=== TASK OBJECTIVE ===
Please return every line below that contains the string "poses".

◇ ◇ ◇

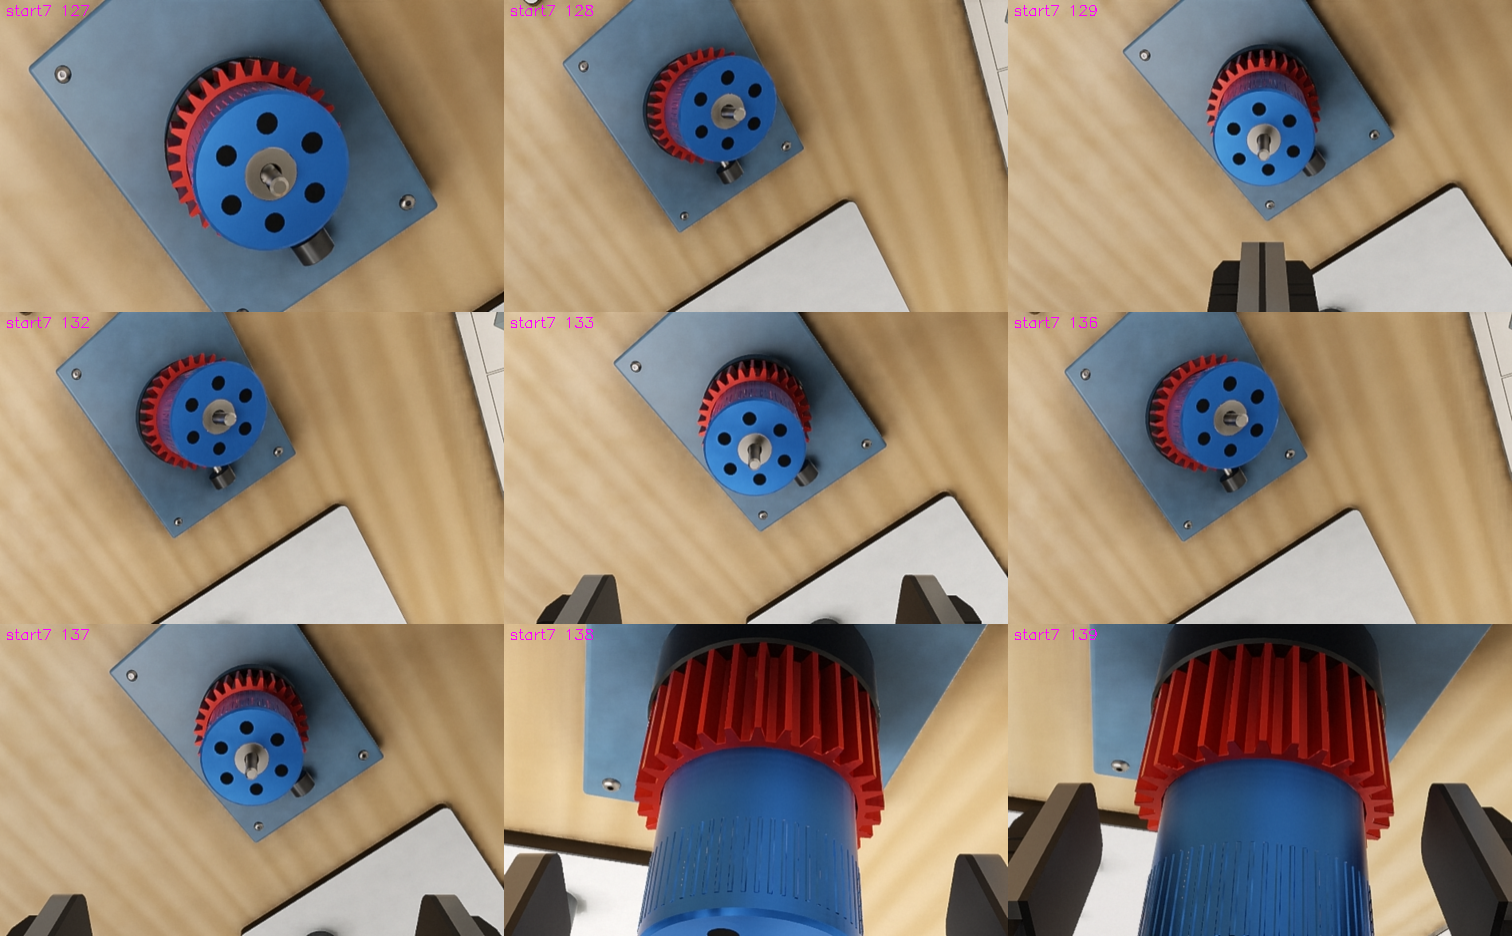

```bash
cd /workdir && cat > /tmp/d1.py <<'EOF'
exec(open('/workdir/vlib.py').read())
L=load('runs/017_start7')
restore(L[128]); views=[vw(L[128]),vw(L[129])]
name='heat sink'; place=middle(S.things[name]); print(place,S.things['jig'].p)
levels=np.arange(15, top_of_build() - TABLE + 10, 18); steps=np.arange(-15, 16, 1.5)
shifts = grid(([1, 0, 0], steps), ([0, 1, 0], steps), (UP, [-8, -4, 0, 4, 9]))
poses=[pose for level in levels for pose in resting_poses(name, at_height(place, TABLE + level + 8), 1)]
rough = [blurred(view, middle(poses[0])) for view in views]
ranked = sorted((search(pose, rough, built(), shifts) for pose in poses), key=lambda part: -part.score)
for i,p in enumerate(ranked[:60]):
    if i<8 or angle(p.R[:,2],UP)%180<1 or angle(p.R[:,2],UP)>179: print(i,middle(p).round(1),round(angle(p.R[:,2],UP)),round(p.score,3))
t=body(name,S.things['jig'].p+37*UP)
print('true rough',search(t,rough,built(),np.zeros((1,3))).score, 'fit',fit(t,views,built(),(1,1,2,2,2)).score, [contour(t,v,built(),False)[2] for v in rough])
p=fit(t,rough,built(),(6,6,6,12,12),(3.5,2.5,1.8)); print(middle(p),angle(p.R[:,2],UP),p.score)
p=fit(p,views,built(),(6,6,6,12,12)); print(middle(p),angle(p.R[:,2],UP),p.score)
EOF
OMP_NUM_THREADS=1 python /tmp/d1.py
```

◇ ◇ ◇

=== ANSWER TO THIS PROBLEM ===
poses=[pose for level in levels for pose in resting_poses(name, at_height(place, TABLE + level + 8), 1)]
rough = [blurred(view, middle(poses[0])) for view in views]
ranked = sorted((search(pose, rough, built(), shifts) for pose in poses), key=lambda part: -part.score)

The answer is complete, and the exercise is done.